The history of energy in Sri Lanka dates back to the colonial period. In 1895 Bousted Brothers, a private colonial company, shipped diesel generators from England to the island nation and supplied electricity to a handful of mercantile firms in Fort Colombo. Less than a decade later a private firm was established to distribute electricity in the country. In 1905 central Kandy was lit by electric lights for the first time by the Kandy Lighting Company, a subsidiary of the Colombo Gas & Water Company. Seven years later D J Wimalasurendra, a Sri Lankan engineer who is known today as the “father of hydropower”, began to design the country’s first hydroelectric dam. It took him nine years to complete the project due to a lack of support from his superiors at the Department of Public Works. During the first half of the 20th century, the development of power projects in Sri Lanka took place largely as a result of Sri Lanka’s booming tea industry, which required small hydropower plants to power tea processing factories.

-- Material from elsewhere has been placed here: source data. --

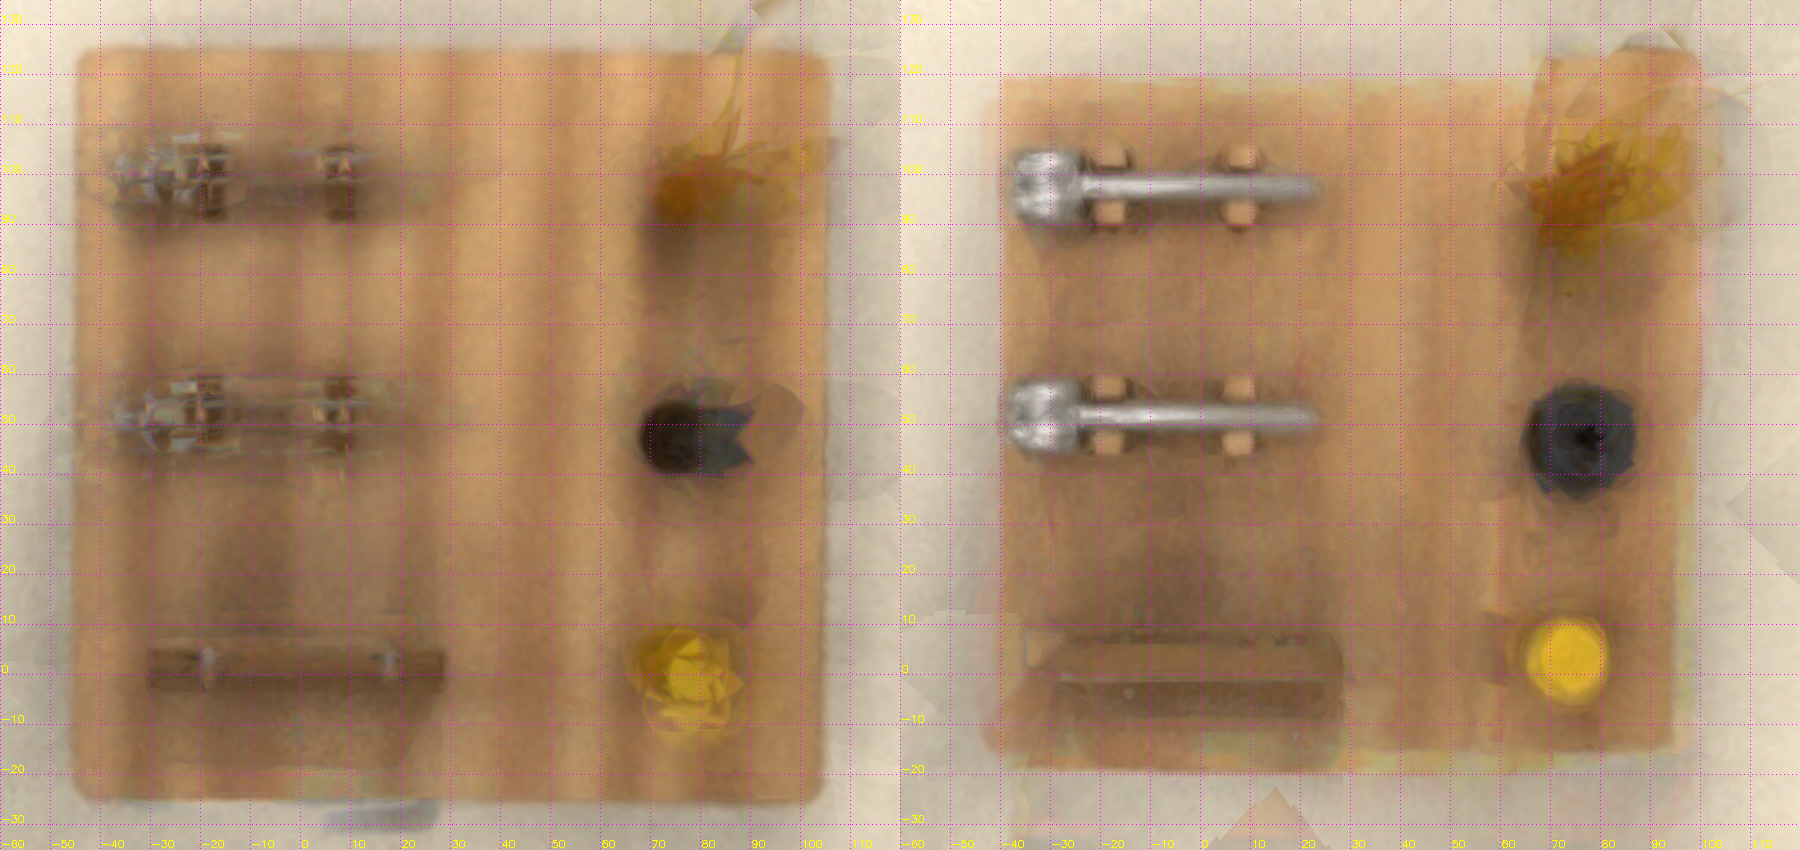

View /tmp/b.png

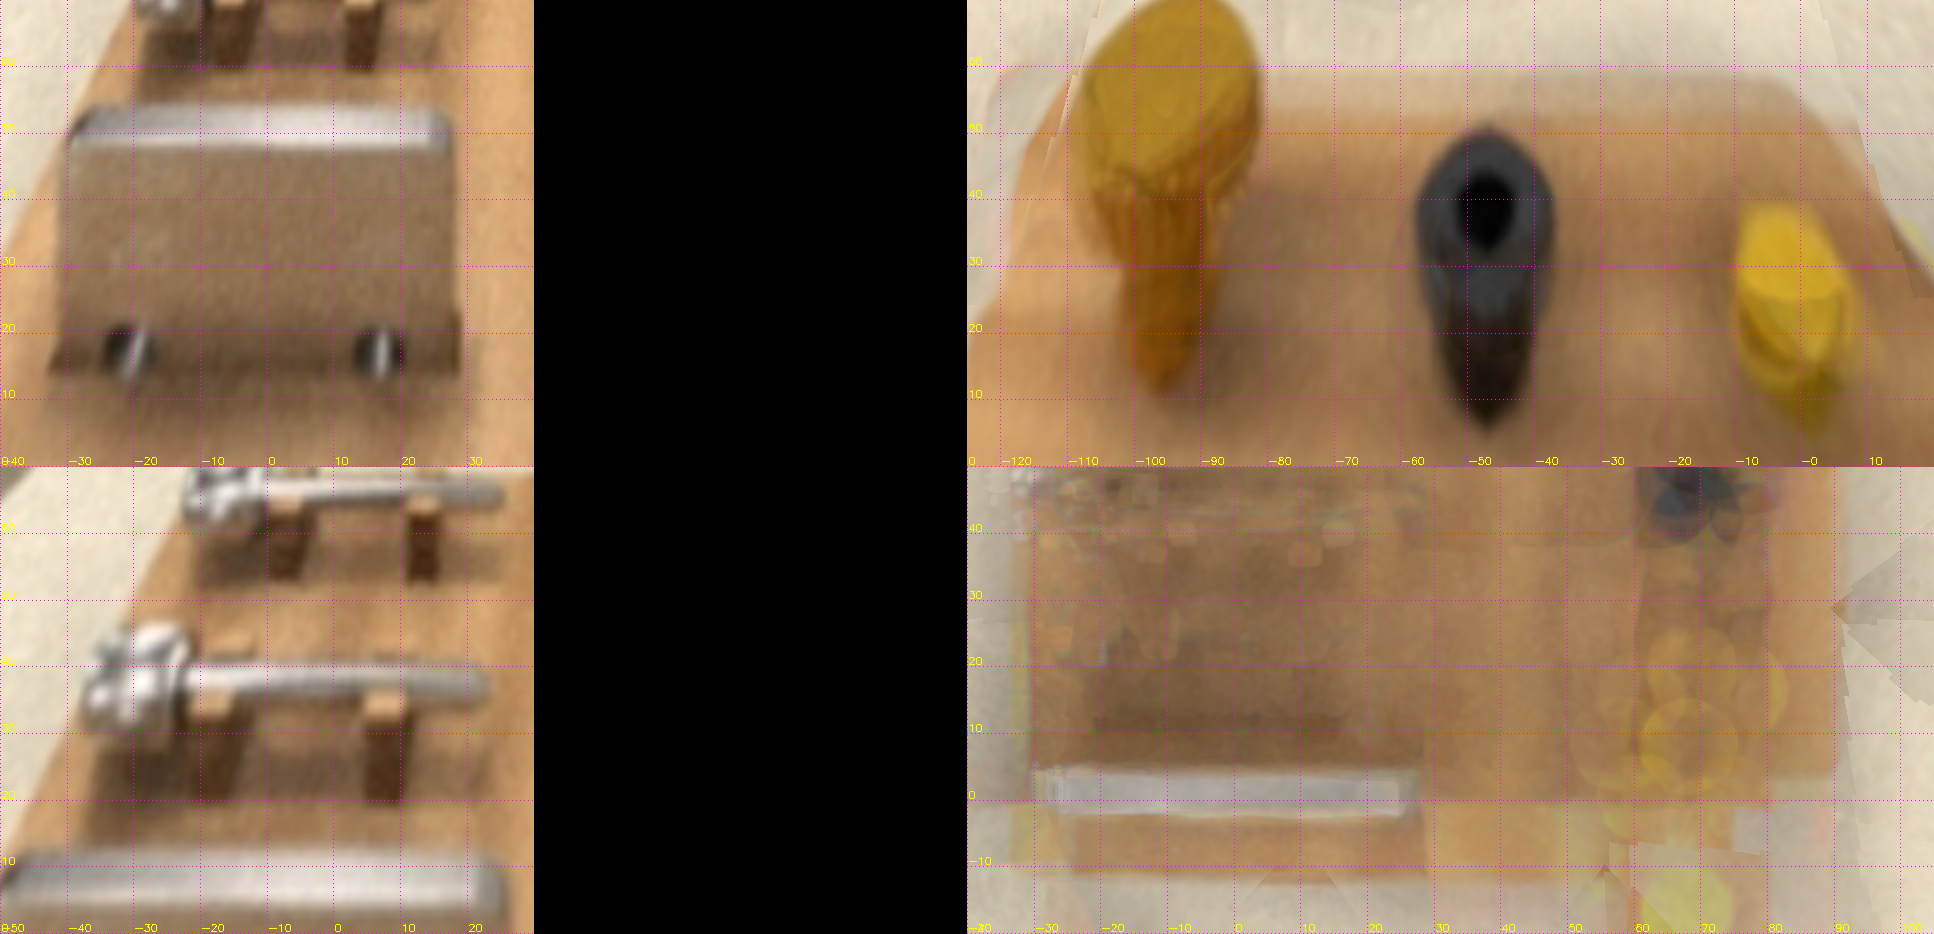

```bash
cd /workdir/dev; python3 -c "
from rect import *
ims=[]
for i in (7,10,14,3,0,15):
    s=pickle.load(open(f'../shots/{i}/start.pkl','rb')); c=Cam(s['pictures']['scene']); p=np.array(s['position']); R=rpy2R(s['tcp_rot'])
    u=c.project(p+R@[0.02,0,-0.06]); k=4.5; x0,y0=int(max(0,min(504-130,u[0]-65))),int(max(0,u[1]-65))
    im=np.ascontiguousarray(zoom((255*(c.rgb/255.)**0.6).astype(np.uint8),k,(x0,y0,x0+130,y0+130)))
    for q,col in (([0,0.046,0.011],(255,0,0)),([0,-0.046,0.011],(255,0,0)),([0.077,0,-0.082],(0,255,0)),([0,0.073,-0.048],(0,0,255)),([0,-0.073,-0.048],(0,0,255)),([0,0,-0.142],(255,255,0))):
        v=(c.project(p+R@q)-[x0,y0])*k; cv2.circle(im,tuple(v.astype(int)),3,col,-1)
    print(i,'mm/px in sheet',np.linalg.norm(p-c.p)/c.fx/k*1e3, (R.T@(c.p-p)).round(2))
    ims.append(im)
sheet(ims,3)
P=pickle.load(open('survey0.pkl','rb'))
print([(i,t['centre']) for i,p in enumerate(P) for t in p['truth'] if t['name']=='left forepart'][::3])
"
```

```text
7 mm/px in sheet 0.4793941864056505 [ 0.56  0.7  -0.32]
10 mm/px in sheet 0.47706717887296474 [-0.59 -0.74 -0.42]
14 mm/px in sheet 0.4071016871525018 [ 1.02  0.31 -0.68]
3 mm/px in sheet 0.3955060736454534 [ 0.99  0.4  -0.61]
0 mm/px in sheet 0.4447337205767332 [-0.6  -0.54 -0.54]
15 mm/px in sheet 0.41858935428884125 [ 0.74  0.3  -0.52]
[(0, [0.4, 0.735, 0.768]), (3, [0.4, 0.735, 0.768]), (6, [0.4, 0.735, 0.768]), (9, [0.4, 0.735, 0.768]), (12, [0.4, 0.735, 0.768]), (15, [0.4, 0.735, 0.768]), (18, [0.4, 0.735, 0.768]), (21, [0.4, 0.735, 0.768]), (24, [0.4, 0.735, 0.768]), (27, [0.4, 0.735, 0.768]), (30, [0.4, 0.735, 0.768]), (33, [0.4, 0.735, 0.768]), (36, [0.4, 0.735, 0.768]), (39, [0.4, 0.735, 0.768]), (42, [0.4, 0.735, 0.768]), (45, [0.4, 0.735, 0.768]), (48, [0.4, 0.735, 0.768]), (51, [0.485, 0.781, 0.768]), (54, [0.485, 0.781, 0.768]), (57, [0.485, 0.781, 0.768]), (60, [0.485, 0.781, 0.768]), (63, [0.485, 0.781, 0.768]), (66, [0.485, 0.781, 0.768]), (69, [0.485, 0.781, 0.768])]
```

The colonial government established the nation’s first thermal power station in 1928. In 1935 the state established the Electricity Board of Ceylon – a predecessor to the modern CEB – though it was shut down again due to the outbreak of World War II. Three years after the war ended, Sri Lanka achieved independence. The new reconstituted CEB set out to install a national power system, expanding the existing grid dramatically and commissioning a number of new large-scale hydro and thermal power stations. During this period, tea factories across the country switched to grid power, as it was cheaper and more reliable than small hydropower. By the early 1980s, however, significant growth in demand had forced the CEB to use gas-driven turbines during periods of peak usage. The rising price of fuel imports led the government to raise grid electricity prices by 150% between the late 1970s and the early 1980s. Consequently, beginning in the 1980s Sri Lanka experienced a renewed interest in small hydropower plants, with the state and a handful of foreign non-governmental organisations working to revive this segment.

In the early 1990s small hydropower plants were connected to the national grid for the first time. This eventually led to the introduction in 1996 of new legislation that allowed private, small-scale power projects – defined as those with a generation capacity of 10 MW or less – to sell power to the CEB under standardised power purchase agreements (SPPAs). This policy is widely regarded as the basis for the success of Sri Lanka’s rapidly growing NCRE industry today. Under an SPPA, the CEB guarantees the purchase of all energy produced by a small-scale private operator, with no penalty for a lack of delivery from the facility. While this policy initially applied only to small hydropower projects, today it has been extended to wind, solar, wave and biomass – including agricultural, industrial and municipal waste energy, as well as energy from waste heat recovery – power plants.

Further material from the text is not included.